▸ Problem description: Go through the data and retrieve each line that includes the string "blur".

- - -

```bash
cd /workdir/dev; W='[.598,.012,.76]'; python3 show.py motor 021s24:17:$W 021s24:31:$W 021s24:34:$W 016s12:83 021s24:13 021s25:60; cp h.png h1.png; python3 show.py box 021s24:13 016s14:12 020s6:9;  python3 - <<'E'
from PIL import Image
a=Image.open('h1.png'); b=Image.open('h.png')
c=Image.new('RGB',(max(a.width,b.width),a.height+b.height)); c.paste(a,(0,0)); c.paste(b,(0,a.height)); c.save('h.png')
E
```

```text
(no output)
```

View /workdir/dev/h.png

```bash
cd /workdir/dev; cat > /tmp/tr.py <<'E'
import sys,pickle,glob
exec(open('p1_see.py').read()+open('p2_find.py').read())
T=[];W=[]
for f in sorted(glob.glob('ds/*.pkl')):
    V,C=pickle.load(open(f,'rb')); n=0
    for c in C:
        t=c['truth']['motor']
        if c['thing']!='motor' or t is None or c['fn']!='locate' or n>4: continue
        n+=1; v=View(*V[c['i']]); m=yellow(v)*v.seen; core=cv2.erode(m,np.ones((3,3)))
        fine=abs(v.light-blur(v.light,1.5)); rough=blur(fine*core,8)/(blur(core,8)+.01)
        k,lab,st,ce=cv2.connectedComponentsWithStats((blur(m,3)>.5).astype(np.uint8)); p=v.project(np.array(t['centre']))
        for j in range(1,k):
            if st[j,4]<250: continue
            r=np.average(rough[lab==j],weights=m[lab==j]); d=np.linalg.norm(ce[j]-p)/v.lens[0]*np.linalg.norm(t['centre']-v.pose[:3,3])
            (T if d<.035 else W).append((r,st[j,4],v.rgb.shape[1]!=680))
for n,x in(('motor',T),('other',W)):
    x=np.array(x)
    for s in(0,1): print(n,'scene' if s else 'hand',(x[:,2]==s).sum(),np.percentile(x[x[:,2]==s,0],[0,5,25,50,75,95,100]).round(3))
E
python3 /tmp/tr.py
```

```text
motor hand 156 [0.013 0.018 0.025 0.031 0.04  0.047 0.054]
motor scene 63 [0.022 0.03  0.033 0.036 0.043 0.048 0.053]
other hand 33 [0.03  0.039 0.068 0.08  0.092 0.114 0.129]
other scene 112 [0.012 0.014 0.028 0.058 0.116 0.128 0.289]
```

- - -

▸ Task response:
        fine=abs(v.light-blur(v.light,1.5)); rough=blur(fine*core,8)/(blur(core,8)+.01)
        k,lab,st,ce=cv2.connectedComponentsWithStats((blur(m,3)>.5).astype(np.uint8)); p=v.project(np.array(t['centre']))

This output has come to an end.